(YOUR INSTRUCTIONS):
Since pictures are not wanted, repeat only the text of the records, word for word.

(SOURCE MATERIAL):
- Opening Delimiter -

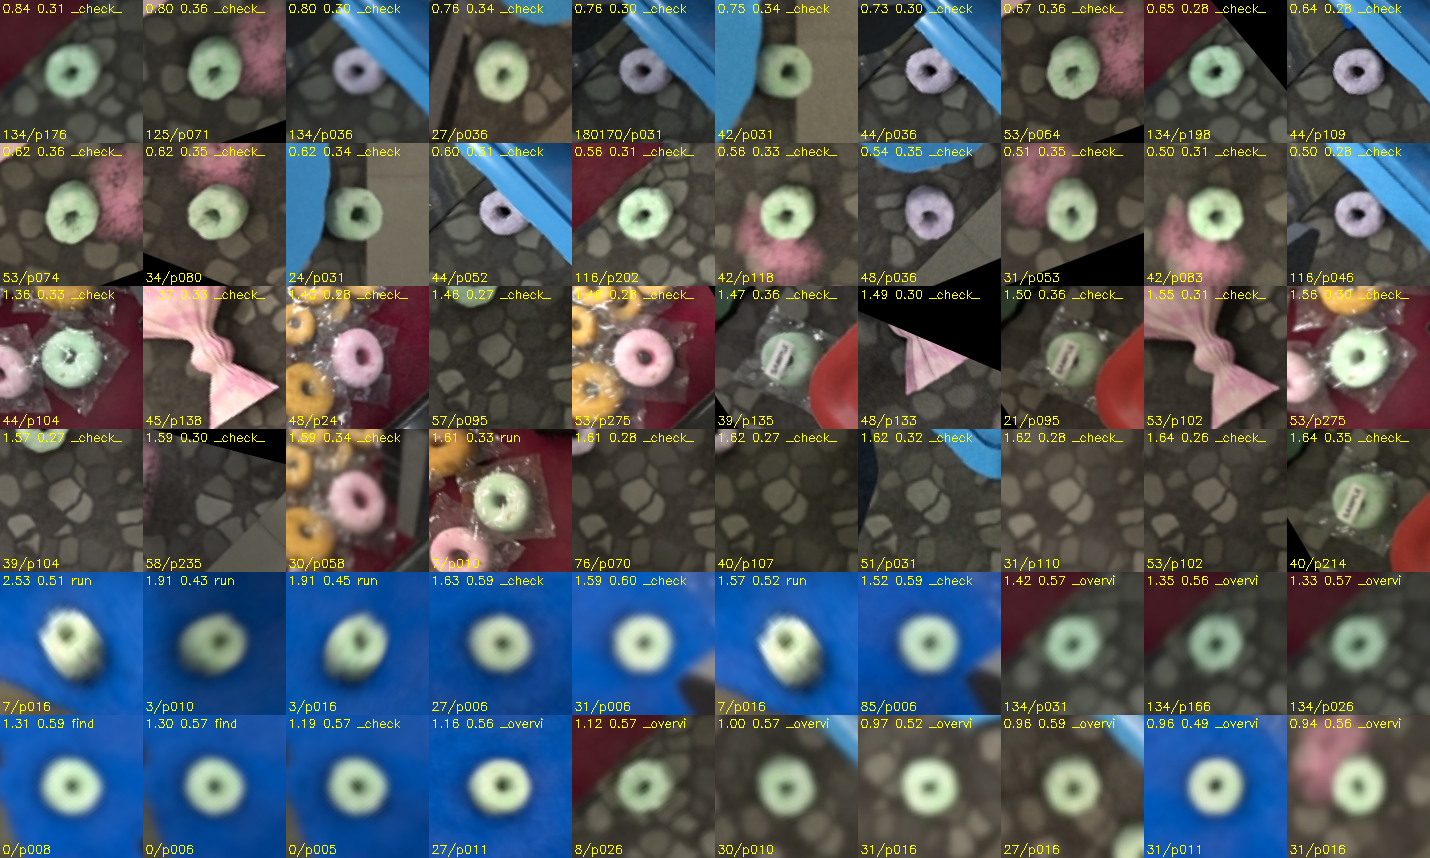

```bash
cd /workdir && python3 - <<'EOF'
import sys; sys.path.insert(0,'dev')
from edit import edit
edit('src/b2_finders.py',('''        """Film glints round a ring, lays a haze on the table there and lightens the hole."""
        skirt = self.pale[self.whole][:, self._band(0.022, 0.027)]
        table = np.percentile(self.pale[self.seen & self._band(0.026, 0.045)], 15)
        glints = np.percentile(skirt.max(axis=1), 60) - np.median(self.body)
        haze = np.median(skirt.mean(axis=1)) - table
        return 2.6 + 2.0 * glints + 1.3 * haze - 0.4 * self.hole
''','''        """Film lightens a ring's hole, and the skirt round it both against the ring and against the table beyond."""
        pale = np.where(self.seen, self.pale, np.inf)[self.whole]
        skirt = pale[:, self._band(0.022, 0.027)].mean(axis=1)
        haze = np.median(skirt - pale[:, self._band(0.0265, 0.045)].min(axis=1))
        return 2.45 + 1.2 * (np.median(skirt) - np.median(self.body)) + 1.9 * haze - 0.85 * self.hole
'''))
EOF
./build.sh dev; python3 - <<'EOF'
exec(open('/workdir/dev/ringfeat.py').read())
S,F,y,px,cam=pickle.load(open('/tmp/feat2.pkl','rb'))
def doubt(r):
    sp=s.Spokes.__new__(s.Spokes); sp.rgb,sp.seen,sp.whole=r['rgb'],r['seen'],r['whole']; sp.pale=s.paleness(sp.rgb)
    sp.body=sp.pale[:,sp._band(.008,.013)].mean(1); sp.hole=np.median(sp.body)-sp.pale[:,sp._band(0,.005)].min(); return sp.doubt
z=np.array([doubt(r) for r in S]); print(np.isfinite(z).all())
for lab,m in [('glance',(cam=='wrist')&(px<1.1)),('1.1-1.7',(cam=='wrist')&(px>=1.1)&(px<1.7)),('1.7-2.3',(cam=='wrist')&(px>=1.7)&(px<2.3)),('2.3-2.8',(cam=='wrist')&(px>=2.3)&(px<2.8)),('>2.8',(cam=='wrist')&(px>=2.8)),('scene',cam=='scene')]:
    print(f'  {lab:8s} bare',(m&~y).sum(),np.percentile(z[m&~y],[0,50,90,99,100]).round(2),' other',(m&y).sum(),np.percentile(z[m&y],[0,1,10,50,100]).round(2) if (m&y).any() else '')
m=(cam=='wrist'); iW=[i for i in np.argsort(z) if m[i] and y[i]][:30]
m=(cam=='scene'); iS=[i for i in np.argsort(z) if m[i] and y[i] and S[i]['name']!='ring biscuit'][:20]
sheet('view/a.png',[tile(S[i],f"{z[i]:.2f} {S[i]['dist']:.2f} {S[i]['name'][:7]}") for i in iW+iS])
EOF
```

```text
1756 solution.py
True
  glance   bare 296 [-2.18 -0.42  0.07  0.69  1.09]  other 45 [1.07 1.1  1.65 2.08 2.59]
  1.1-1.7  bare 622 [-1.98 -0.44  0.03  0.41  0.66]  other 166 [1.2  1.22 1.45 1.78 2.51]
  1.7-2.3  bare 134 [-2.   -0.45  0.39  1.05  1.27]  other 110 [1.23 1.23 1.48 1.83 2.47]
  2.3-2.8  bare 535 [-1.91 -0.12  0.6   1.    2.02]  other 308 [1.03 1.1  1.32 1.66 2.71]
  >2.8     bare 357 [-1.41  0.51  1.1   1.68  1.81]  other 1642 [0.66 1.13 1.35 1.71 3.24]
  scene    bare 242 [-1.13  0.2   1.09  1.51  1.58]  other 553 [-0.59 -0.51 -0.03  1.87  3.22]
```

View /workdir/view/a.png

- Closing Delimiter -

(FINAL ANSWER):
```bash
cd /workdir && python3 - <<'EOF'
import sys; sys.path.insert(0,'dev')
from edit import edit
edit('src/b2_finders.py',('''        """Film glints round a ring, lays a haze on the table there and lightens the hole."""
        skirt = self.pale[self.whole][:, self._band(0.022, 0.027)]
        table = np.percentile(self.pale[self.seen & self._band(0.026, 0.045)], 15)
        glints = np.percentile(skirt.max(axis=1), 60) - np.median(self.body)
        haze = np.median(skirt.mean(axis=1)) - table
        return 2.6 + 2.0 * glints + 1.3 * haze - 0.4 * self.hole
''','''        """Film lightens a ring's hole, and the skirt round it both against the ring and against the table beyond."""
        pale = np.where(self.seen, self.pale, np.inf)[self.whole]
        skirt = pale[:, self._band(0.022, 0.027)].mean(axis=1)
        haze = np.median(skirt - pale[:, self._band(0.0265, 0.045)].min(axis=1))
        return 2.45 + 1.2 * (np.median(skirt) - np.median(self.body)) + 1.9 * haze - 0.85 * self.hole
'''))
EOF
./build.sh dev; python3 - <<'EOF'
exec(open('/workdir/dev/ringfeat.py').read())
S,F,y,px,cam=pickle.load(open('/tmp/feat2.pkl','rb'))
def doubt(r):
    sp=s.Spokes.__new__(s.Spokes); sp.rgb,sp.seen,sp.whole=r['rgb'],r['seen'],r['whole']; sp.pale=s.paleness(sp.rgb)
    sp.body=sp.pale[:,sp._band(.008,.013)].mean(1); sp.hole=np.median(sp.body)-sp.pale[:,sp._band(0,.005)].min(); return sp.doubt
z=np.array([doubt(r) for r in S]); print(np.isfinite(z).all())
for lab,m in [('glance',(cam=='wrist')&(px<1.1)),('1.1-1.7',(cam=='wrist')&(px>=1.1)&(px<1.7)),('1.7-2.3',(cam=='wrist')&(px>=1.7)&(px<2.3)),('2.3-2.8',(cam=='wrist')&(px>=2.3)&(px<2.8)),('>2.8',(cam=='wrist')&(px>=2.8)),('scene',cam=='scene')]:
    print(f'  {lab:8s} bare',(m&~y).sum(),np.percentile(z[m&~y],[0,50,90,99,100]).round(2),' other',(m&y).sum(),np.percentile(z[m&y],[0,1,10,50,100]).round(2) if (m&y).any() else '')
m=(cam=='wrist'); iW=[i for i in np.argsort(z) if m[i] and y[i]][:30]
m=(cam=='scene'); iS=[i for i in np.argsort(z) if m[i] and y[i] and S[i]['name']!='ring biscuit'][:20]
sheet('view/a.png',[tile(S[i],f"{z[i]:.2f} {S[i]['dist']:.2f} {S[i]['name'][:7]}") for i in iW+iS])
EOF
```

```text
1756 solution.py
True
  glance   bare 296 [-2.18 -0.42  0.07  0.69  1.09]  other 45 [1.07 1.1  1.65 2.08 2.59]
  1.1-1.7  bare 622 [-1.98 -0.44  0.03  0.41  0.66]  other 166 [1.2  1.22 1.45 1.78 2.51]
  1.7-2.3  bare 134 [-2.   -0.45  0.39  1.05  1.27]  other 110 [1.23 1.23 1.48 1.83 2.47]
  2.3-2.8  bare 535 [-1.91 -0.12  0.6   1.    2.02]  other 308 [1.03 1.1  1.32 1.66 2.71]
  >2.8     bare 357 [-1.41  0.51  1.1   1.68  1.81]  other 1642 [0.66 1.13 1.35 1.71 3.24]
  scene    bare 242 [-1.13  0.2   1.09  1.51  1.58]  other 553 [-0.59 -0.51 -0.03  1.87  3.22]
```

View /workdir/view/a.png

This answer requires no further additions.